Metz porte une particularité qu’aucune autre ville française de sa taille ne partage : un quartier entier bâti sous administration allemande entre 1902 et 1918. La Nouvelle Ville, autour de l’avenue Foch et de la gare, aligne des immeubles wilhelminiens massifs, avec des portes cochères monumentales, des ferrures forgées et, dans bien des cages d’escalier, des serrures posées à la construction et jamais remplacées depuis. Ce sont des mécanismes robustes, souvent encore fonctionnels, mais dont les entraxes et les cotes ne correspondent à aucun standard français courant.
La pierre de Jaumont, ce calcaire jaune qui donne à la ville sa couleur, pose un problème très concret au serrurier. C’est une pierre tendre : elle se perce facilement mais ne retient pas une cheville d’expansion, et elle s’effrite autour d’un ancrage sollicité. Poser un bloc-porte lourd dans un ébrasement en Jaumont sans scellement adapté, c’est garantir un déchaussement à moyen terme. La question de la maçonnerie précède ici celle de la porte.
L’hiver lorrain travaille les serrures autrement que le climat méditerranéen.

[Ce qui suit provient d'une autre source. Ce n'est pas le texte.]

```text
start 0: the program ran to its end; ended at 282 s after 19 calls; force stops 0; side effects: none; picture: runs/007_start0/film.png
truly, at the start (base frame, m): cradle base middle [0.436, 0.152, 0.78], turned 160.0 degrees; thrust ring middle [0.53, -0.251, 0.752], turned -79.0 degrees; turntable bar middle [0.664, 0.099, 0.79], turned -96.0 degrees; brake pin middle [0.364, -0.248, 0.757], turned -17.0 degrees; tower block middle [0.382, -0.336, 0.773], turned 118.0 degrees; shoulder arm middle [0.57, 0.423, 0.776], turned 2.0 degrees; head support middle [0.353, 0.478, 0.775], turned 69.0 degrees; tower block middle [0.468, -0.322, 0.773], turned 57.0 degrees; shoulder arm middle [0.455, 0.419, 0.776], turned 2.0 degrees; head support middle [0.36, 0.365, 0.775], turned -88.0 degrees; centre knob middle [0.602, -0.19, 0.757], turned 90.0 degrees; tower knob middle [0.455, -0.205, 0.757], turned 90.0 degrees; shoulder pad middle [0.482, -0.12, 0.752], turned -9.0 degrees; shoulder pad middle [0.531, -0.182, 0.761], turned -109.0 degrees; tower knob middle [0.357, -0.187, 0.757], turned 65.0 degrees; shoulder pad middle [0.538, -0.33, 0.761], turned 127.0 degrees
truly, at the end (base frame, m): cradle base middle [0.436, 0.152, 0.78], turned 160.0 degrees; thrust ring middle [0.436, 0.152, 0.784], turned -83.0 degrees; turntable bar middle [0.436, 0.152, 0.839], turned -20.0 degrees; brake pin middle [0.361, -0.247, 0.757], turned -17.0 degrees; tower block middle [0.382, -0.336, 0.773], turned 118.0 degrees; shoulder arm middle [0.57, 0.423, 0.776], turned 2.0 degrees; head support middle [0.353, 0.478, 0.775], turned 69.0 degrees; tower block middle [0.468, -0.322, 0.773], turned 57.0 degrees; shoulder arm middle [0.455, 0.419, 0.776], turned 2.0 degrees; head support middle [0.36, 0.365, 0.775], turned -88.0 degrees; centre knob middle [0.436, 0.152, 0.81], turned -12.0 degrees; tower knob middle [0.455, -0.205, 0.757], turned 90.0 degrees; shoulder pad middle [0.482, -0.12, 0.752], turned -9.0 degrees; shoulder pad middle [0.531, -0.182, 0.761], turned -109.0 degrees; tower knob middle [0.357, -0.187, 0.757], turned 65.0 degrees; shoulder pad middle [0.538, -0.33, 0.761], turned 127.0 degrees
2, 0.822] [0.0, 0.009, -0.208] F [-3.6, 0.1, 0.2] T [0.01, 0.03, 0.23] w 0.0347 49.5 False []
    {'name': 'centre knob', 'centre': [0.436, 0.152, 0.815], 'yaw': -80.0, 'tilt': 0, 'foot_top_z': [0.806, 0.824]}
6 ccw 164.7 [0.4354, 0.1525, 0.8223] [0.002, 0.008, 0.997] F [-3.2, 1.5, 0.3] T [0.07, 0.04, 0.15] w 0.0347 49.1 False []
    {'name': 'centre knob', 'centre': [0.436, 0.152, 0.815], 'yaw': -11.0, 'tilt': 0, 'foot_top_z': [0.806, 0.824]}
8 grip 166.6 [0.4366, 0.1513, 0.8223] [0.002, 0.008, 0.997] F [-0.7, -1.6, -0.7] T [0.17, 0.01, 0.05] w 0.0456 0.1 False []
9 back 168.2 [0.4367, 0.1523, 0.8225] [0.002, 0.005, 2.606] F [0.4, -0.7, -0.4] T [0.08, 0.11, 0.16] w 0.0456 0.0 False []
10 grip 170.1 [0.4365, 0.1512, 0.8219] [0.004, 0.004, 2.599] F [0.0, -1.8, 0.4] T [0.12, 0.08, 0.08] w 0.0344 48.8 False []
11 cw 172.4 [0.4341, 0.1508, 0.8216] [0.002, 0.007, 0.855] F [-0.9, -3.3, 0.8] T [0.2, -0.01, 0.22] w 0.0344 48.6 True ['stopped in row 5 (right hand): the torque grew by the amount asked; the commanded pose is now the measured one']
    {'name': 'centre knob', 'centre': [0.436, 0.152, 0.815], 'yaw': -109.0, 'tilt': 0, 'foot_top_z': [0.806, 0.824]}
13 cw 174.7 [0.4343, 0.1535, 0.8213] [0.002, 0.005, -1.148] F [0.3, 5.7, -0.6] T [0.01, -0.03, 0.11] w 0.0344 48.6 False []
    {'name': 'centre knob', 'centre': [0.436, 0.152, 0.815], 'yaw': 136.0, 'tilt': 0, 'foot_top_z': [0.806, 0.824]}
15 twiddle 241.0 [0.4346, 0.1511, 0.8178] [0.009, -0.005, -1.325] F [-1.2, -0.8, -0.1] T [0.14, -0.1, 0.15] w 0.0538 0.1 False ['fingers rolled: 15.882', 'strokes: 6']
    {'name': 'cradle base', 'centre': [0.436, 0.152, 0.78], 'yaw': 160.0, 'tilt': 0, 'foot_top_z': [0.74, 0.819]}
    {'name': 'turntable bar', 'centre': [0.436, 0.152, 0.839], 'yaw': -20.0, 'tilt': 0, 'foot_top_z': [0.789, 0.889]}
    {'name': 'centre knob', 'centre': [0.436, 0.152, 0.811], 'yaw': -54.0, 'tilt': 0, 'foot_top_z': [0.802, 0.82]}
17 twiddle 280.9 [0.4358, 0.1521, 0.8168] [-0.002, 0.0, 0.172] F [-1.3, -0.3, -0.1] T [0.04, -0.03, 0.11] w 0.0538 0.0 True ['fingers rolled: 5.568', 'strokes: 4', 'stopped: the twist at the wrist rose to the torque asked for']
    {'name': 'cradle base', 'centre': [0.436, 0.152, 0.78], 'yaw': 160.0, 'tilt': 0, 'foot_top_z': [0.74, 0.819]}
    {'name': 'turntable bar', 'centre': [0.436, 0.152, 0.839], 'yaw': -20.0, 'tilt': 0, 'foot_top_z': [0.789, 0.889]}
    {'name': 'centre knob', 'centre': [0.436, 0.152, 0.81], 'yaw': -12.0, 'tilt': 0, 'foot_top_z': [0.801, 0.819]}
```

Les épisodes de gel prolongé prennent l’humidité accumulée dans un cylindre extérieur et bloquent le barillet ; la condensation dans les cages d’escalier mal ventilées oxyde les mécanismes ; le bois massif des portes anciennes gonfle et frotte. Ces trois phénomènes concentrent nos appels de décembre à février, très loin des motifs d’été.
Enfin, Metz est une ville étudiante et administrative, avec l’Université de Lorraine, le Technopôle et une part importante de logements en location. Cela crée une saisonnalité nette : les changements de cylindre d’emménagement se concentrent sur juillet, août et septembre, quand les baux tournent. Nous adaptons les stocks à cette rotation, parce qu’un cylindre standard indisponible en pleine saison bloque une remise de clés.